The struggle is real. Someone help me out here please:
>5. Two old ladies left from A to B and from B to A at dawn heading to-wards one another (along the same road). They met at noon, but did not stop, and each of them carried on walking with the same speed. The first lady came (to B) at 4pm, and the second (to A) at 9pm. What time was the dawn that day?
I think dawn was at 6am. This assumes that Old Lady A travels the full distance in 10 hours and Old Lady B takes 15 hours to travel the same distance.
I don't know how I arrived at that answer other than some sort of trial and error. I don't like it.
Say the middle point is M. We know that for each person the ratio of time to go between M->A should be the same as to go between M->B since the distance is fixed only the rates are different.
First lady got to B at 4 pm so her M->B is 4. Second lady got to A at 9 pm so her M->B is 9. Since they both left in the morning, if we call the first lady's M->A time to be x, we know that the second lady's M->B has to be x as well.
Using the fact that the ratio of M->A : M->B should be the same for both of them, we can set up the equation
4/x = x/9 ==> x^2 = 36 ==> x = 6
Since getting to M was at noon and 12-6=6, dawn was at 6 am.

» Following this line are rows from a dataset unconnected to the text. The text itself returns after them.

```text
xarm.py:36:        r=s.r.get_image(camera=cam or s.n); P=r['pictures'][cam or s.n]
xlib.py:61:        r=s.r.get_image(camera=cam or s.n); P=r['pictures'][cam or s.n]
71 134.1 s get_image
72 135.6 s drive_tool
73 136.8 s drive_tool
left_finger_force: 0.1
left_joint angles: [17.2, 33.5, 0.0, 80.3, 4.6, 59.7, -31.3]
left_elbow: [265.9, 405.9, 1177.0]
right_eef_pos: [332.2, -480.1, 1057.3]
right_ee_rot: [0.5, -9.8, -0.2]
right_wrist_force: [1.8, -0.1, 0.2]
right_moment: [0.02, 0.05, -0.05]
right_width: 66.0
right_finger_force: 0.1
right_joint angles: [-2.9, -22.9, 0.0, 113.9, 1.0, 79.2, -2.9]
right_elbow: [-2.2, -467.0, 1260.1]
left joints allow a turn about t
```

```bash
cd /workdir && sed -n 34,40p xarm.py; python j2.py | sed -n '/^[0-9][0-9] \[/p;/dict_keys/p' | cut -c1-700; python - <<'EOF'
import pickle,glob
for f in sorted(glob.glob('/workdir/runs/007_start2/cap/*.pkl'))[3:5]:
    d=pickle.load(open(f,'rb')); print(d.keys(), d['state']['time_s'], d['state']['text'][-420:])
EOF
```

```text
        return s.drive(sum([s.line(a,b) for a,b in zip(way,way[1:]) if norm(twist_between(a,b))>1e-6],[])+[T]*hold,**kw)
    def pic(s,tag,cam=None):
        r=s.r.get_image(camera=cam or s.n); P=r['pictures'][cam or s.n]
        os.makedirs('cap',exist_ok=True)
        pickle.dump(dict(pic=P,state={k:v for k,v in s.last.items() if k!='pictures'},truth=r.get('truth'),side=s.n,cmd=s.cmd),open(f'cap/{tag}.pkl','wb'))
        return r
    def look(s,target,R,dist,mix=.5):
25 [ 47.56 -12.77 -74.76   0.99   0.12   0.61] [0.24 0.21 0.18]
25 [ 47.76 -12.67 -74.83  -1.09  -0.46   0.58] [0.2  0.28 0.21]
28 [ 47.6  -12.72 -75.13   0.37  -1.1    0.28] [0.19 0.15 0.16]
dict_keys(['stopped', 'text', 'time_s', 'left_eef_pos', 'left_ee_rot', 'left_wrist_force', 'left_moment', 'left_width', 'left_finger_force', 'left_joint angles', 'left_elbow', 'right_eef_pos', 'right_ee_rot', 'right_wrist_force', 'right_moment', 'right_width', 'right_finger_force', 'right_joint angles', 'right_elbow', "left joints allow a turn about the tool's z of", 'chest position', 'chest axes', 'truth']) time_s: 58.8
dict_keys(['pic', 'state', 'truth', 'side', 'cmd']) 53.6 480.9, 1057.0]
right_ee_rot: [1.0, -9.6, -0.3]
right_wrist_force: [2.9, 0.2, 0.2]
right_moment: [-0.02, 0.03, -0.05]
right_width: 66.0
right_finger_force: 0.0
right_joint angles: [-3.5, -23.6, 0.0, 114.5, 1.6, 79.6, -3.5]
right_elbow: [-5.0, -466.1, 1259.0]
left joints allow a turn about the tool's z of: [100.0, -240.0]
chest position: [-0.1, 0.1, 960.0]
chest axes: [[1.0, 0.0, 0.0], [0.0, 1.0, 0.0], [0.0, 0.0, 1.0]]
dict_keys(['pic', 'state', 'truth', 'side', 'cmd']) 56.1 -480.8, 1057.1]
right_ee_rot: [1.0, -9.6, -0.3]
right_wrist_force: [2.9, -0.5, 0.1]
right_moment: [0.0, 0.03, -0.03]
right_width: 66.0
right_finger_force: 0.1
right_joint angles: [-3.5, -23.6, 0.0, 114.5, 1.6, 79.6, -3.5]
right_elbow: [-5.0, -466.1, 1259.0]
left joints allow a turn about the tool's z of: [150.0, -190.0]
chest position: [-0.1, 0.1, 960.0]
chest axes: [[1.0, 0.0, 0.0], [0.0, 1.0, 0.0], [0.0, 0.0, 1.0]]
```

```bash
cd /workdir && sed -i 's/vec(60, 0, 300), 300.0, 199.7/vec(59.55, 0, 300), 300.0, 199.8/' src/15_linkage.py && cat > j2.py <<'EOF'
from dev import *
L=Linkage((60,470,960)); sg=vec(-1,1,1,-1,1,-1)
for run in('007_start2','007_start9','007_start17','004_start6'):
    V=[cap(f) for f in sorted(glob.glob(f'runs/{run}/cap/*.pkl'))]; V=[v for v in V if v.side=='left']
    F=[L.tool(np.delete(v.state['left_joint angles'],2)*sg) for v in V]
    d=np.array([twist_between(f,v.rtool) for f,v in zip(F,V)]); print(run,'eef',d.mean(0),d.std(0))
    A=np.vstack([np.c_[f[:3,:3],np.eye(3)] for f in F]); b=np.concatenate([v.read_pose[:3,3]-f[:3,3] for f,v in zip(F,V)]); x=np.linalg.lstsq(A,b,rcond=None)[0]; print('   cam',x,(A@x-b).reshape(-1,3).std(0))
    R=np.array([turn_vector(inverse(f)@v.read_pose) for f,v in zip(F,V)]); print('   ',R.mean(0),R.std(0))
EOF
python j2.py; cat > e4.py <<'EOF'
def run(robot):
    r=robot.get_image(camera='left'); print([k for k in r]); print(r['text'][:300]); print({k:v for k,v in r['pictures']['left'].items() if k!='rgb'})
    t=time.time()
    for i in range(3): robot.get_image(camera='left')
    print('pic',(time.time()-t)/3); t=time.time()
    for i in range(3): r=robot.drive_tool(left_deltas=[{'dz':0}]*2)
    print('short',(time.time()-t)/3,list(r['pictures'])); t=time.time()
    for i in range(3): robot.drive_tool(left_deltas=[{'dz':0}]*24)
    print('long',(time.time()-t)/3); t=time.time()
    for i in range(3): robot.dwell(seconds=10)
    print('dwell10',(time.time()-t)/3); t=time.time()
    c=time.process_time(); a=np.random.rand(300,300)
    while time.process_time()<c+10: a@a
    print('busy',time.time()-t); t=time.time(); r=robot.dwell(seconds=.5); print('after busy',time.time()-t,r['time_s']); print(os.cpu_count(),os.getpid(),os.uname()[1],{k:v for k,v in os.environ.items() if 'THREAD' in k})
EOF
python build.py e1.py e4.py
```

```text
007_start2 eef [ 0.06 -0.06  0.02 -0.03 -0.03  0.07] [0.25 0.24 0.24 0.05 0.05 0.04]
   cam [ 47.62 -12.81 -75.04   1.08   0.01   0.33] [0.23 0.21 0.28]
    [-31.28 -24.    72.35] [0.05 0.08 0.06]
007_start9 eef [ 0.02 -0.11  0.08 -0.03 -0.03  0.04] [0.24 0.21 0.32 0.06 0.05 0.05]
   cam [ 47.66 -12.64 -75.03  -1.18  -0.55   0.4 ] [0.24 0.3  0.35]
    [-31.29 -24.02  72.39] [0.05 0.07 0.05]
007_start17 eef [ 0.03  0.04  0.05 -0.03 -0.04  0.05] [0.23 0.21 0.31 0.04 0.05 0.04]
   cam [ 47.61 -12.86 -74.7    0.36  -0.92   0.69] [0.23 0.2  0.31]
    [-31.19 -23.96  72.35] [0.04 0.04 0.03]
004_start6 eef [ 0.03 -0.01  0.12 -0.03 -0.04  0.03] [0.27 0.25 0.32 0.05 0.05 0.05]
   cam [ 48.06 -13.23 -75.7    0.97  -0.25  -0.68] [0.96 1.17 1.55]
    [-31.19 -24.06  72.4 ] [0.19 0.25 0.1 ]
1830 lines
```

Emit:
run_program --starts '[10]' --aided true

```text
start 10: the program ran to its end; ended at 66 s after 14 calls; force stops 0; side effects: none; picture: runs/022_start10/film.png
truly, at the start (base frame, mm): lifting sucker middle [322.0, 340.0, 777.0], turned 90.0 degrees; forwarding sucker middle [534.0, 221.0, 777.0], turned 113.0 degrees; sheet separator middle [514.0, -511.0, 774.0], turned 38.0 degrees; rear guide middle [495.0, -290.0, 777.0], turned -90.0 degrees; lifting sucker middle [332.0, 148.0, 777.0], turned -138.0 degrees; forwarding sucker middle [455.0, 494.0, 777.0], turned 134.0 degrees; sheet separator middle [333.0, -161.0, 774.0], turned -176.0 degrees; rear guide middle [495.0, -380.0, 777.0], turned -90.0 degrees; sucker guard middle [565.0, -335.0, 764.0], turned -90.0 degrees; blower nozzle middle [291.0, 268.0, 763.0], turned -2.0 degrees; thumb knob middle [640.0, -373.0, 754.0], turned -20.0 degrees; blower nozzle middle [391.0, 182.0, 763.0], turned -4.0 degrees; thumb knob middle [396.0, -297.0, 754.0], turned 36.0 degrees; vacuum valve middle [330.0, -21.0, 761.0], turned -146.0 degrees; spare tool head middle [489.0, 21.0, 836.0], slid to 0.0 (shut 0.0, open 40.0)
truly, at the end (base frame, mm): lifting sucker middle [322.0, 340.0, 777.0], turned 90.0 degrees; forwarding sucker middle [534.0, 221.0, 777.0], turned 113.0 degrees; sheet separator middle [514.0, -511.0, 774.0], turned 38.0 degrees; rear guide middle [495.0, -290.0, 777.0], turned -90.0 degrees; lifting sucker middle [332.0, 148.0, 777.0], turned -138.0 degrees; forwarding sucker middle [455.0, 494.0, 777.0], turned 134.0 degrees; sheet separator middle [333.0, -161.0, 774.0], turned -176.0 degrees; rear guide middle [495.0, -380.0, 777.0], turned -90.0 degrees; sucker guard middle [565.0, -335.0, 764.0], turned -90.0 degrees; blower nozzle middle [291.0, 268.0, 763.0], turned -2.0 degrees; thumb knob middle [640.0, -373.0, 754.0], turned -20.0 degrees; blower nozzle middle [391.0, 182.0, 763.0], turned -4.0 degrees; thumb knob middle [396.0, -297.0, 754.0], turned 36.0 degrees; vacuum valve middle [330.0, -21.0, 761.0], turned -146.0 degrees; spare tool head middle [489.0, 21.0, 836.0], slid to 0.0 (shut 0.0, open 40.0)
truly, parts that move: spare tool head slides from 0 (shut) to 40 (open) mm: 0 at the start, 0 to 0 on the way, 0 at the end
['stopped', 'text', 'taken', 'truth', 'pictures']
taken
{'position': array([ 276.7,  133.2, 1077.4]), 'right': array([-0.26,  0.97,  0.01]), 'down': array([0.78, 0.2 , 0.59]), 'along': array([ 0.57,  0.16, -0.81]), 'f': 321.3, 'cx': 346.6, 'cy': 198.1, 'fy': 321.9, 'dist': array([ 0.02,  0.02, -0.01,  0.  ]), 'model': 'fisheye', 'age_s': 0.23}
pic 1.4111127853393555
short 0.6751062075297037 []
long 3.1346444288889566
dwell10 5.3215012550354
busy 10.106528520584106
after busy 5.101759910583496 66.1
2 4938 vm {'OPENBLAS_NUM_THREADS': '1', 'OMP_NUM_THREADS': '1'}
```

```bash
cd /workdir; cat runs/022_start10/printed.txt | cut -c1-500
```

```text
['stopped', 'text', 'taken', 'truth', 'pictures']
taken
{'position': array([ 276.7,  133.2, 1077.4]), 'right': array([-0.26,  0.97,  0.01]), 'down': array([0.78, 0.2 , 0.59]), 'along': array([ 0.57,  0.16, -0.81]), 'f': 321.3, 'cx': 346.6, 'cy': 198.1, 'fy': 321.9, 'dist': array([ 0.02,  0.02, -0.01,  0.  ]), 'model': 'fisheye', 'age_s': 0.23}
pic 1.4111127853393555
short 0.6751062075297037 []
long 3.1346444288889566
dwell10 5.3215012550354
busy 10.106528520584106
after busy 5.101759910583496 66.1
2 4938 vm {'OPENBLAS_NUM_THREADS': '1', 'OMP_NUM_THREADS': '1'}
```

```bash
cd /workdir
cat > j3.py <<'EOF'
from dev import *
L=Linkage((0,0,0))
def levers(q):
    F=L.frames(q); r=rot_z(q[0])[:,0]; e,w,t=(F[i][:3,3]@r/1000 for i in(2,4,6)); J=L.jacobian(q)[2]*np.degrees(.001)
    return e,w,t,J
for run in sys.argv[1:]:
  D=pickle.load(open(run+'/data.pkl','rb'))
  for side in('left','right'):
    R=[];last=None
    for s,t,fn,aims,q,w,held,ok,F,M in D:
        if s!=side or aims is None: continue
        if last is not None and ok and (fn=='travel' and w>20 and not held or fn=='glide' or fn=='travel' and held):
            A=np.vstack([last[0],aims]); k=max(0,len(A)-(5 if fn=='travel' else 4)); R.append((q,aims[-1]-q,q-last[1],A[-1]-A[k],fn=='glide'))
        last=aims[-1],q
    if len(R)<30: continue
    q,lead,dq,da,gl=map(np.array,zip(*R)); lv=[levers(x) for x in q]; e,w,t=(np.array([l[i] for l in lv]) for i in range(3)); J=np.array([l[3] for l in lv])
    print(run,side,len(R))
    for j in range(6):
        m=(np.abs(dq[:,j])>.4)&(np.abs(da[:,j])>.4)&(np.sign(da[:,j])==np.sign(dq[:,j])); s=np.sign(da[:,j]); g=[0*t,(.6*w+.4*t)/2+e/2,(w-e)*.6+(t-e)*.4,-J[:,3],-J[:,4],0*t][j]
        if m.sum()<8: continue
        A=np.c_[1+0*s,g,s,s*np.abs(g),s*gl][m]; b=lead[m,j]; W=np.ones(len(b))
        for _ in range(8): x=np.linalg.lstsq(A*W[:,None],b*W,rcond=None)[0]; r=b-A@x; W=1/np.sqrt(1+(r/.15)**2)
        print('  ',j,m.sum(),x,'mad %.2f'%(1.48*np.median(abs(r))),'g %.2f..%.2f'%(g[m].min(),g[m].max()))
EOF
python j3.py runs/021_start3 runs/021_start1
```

(For what it's worth, I did trial and error too cause I was lazy and didn't feel like thinking... then noticed the nice pattern and back justified it. :P)
That's exactly how I read it. It was the first obstacle to overcome. "OK, they're walking different speeds, and the statement means that neither of them changed their own unique speed over the course of their walk."
It took a bit of convincing myself, but eventually I became confident that it did not mean that they were each walking at the same rate as each other after their lunch meeting.
But even then, I struggled with figuring out how I arrived at 6AM.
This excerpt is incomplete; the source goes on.